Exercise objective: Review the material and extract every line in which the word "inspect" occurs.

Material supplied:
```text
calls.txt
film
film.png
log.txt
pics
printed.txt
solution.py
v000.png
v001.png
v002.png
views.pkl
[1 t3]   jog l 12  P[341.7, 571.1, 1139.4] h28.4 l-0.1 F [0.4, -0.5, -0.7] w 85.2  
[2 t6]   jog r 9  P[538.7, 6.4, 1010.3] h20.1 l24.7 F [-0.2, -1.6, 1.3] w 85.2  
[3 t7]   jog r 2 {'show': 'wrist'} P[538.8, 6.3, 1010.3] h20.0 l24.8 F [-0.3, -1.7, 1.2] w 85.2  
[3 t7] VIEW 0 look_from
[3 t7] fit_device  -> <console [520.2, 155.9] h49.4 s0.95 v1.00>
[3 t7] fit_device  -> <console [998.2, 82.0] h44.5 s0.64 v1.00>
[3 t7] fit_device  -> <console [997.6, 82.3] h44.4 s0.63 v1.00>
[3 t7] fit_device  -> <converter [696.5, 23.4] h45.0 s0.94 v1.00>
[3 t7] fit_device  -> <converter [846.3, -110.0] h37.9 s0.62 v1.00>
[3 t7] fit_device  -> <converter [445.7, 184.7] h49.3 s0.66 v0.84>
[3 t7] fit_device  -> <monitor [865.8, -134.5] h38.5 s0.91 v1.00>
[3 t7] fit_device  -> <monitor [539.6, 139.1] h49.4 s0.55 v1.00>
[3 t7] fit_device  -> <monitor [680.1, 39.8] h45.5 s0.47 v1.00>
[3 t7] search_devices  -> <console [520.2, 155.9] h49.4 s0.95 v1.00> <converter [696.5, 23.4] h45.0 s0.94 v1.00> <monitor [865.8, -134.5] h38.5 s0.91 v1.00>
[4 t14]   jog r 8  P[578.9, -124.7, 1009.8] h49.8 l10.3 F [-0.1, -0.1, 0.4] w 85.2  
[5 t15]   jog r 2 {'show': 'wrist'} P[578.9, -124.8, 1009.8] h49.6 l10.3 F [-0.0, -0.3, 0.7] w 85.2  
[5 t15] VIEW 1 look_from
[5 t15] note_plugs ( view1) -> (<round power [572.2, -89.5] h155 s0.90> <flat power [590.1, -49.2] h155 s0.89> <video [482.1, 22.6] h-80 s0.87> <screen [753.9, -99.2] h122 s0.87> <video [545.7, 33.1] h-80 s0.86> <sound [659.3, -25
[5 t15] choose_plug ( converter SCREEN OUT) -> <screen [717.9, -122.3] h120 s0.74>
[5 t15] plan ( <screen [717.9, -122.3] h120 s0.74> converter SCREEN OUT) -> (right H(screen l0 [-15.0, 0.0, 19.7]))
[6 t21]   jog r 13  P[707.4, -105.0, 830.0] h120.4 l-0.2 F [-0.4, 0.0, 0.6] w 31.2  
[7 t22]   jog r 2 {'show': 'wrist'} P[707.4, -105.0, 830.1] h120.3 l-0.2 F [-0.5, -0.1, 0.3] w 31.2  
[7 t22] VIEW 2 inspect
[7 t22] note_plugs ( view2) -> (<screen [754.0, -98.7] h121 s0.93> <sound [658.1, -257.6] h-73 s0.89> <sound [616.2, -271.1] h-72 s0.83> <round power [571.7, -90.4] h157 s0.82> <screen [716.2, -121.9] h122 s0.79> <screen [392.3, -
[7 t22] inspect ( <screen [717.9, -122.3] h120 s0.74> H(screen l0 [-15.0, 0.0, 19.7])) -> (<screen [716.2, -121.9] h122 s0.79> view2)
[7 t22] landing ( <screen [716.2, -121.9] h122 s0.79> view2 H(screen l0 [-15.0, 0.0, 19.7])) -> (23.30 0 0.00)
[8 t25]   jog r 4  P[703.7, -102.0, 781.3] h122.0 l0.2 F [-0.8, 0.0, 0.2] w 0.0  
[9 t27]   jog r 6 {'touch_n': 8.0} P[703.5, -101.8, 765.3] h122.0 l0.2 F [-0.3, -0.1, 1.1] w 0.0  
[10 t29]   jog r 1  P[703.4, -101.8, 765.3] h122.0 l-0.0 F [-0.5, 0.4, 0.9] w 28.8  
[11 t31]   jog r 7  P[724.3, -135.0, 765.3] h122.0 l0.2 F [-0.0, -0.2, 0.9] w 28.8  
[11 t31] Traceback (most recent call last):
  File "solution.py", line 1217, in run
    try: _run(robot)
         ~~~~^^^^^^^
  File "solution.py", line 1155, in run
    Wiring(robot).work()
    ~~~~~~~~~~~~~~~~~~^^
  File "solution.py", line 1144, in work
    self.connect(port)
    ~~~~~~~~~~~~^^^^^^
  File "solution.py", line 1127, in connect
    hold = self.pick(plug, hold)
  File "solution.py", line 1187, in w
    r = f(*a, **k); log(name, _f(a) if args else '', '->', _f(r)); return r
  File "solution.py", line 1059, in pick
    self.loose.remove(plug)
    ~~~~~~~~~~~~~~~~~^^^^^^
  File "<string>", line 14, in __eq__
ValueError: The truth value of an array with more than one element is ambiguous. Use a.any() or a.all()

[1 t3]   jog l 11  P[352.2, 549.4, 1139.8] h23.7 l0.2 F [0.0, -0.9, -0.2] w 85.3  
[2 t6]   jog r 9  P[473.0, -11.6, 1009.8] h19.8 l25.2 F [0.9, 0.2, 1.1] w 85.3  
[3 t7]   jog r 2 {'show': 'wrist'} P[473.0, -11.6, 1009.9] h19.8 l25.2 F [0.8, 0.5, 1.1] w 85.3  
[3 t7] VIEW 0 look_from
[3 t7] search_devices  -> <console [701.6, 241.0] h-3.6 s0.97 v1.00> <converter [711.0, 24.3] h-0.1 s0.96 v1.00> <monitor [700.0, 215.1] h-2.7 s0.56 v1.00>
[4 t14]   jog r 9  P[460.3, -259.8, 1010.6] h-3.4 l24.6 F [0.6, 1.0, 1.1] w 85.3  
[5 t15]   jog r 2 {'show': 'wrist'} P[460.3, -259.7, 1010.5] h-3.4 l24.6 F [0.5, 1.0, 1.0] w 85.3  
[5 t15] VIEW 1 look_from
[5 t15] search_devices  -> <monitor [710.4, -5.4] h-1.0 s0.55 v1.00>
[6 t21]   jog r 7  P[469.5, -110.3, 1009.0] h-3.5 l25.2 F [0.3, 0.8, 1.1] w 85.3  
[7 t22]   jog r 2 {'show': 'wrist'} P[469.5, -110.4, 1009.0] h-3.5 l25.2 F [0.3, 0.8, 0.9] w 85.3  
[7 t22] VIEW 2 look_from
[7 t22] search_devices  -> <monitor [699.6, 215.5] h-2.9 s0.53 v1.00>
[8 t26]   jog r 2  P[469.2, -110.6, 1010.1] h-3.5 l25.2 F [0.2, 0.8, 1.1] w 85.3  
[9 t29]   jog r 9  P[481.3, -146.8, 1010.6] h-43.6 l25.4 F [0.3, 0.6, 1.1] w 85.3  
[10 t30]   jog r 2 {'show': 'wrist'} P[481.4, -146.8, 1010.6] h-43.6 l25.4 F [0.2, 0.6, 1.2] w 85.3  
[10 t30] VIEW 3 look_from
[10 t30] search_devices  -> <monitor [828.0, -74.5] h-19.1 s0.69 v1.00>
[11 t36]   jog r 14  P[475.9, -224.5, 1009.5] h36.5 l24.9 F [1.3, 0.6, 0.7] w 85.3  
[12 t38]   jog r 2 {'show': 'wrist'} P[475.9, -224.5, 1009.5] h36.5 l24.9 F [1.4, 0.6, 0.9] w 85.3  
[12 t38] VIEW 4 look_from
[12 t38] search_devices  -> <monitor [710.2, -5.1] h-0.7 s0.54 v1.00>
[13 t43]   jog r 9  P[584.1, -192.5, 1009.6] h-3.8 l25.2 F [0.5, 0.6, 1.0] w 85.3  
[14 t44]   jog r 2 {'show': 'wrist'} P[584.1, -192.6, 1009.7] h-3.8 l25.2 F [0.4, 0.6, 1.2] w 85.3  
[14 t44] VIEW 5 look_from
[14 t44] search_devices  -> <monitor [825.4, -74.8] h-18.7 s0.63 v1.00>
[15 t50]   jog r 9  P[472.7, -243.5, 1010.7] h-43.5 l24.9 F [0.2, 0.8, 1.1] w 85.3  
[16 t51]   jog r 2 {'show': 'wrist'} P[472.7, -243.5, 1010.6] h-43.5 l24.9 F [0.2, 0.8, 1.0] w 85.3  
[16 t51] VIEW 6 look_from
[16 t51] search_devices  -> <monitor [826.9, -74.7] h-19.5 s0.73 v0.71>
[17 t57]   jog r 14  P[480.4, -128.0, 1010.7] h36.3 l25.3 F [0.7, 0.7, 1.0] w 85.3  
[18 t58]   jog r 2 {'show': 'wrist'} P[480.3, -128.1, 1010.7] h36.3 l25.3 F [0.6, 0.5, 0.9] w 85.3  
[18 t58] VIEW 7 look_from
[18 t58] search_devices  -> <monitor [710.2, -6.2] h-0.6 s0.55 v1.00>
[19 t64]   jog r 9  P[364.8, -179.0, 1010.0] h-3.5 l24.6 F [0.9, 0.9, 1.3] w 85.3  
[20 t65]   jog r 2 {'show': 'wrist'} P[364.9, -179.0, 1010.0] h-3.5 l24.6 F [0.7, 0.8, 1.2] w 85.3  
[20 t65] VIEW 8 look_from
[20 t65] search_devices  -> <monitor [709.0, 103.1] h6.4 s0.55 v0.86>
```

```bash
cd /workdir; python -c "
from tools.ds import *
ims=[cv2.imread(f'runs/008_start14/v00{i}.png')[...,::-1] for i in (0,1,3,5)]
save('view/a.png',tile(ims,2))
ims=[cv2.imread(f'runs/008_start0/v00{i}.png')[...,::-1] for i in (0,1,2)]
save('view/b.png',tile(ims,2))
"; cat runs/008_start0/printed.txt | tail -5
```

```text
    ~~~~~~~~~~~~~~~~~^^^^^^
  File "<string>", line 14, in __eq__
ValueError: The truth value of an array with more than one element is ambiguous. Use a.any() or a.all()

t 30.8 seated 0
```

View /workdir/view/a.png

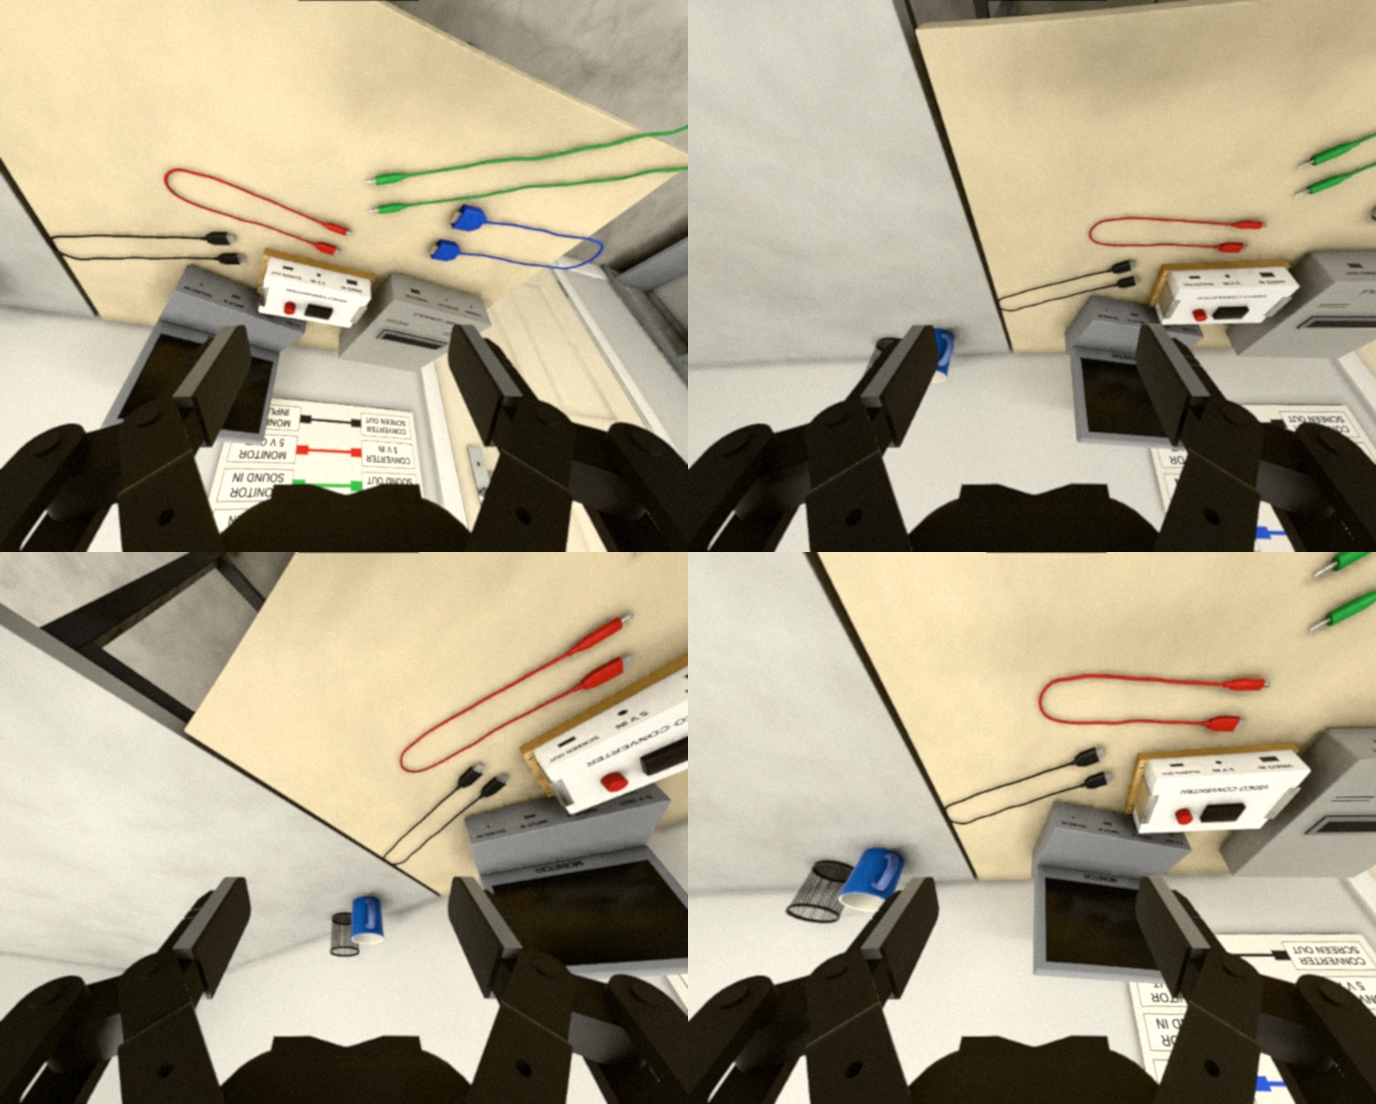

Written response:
[7 t22] VIEW 2 inspect
[7 t22] inspect ( <screen [717.9, -122.3] h120 s0.74> H(screen l0 [-15.0, 0.0, 19.7])) -> (<screen [716.2, -121.9] h122 s0.79> view2)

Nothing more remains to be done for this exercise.